Bupati Natuna Wan Siswandi mengecek harga sayuran di pasar. (dan)

Natuna, Lendoot.com  – Kenaikan harga Bahan Bakar Minyak (BBM) yang diprediksi akan memicu inflasi yang ditandai dengan kenaikan harga kebutuhan lainnya, termasuk harga kebutuhan pokok, belum terjadi di Natuna.

Di pasar tradisional Ranai misalnya, kenaikan BBM tersebut belum memiliki dampak signifikan terhadap kenaikan harga kebutuhan pokok.

“Nah untuk kenaikan harga telur, itu terjadi pada saat sebelum harga BBM naik,” terang Bupati Natuna Wan Siswandi saat inspeksi mendadak (Sidak) di Pasar Tradisional Ranai.

Meski belum ada dampak signifikan terhadap kenaikan BBM katanya, pemerintah daerah akan terus memantau. Kemudian, pemerintah akan melakukan langkah-langkah yang dianggap perlu agar tidak terjadi kenaikan harga kebutuhan lainya di Natuna.

“Untuk menekan kenaikan harga barang dan pangan, pemerintah akan menyisihkan 2 persen dari dana DAU dan DBH untuk dibuatkan kegiatan yang intinya untuk membantu masyarakat,“ ungkap Wan Siswandi.

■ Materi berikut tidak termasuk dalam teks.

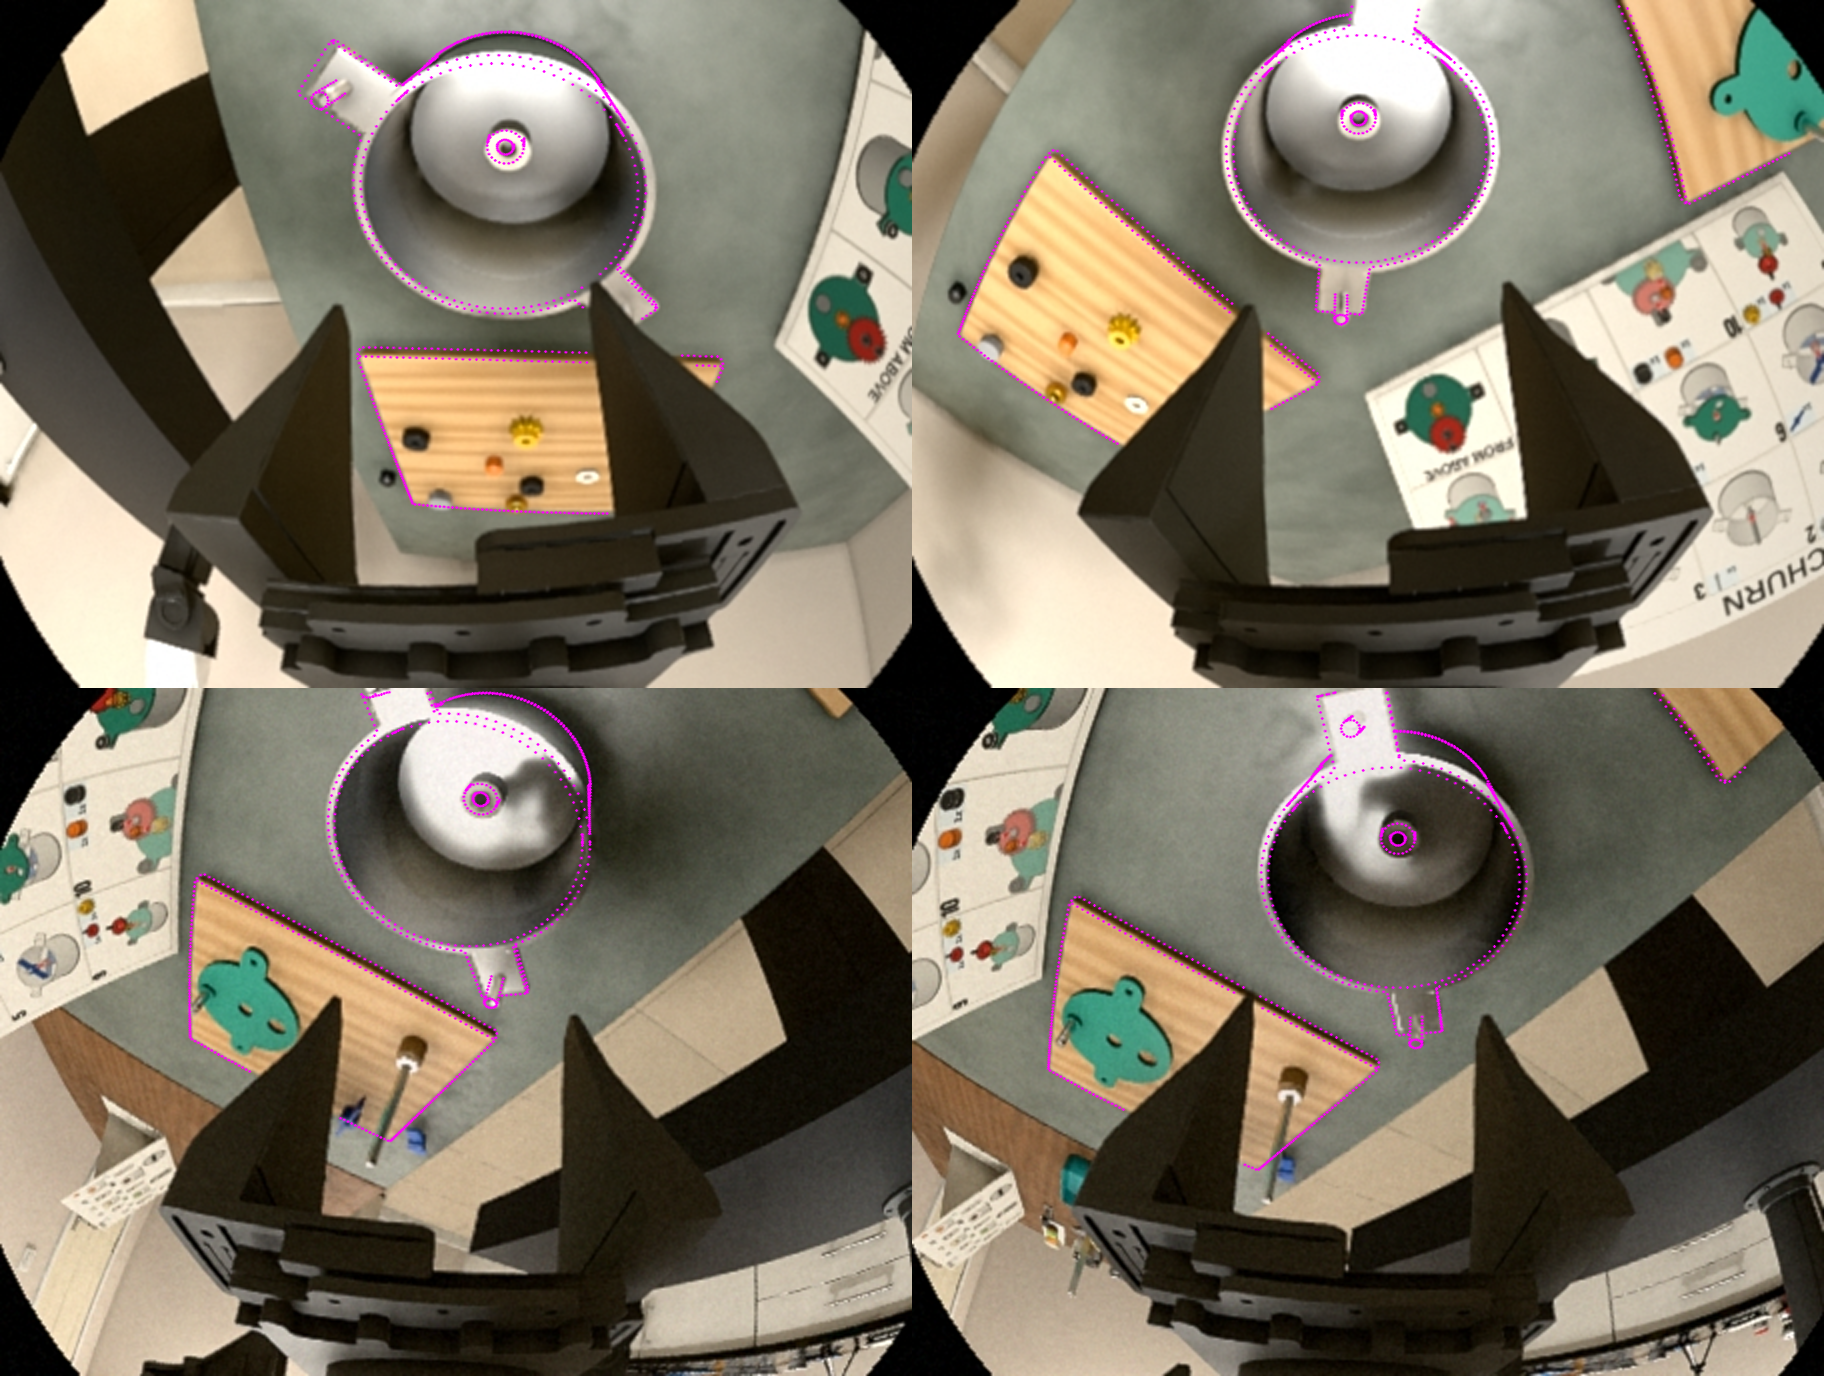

Langkah yang akan dilakukan pemerintah daerah, lanjutnya, bisa berupa bantuan langsung, operasi pasar murah serta kegiatan dari dinas yang bersentuhan langsung dengan masyarakat.

“Contoh Dinas Pertanian membantu biaya operasional petani, perikanan juga demikian hingga dana yang kita alokasikan terserap secara efektif dan dampaknya dapat dirasakan oleh masyarakat,” pungkasnya. (dan)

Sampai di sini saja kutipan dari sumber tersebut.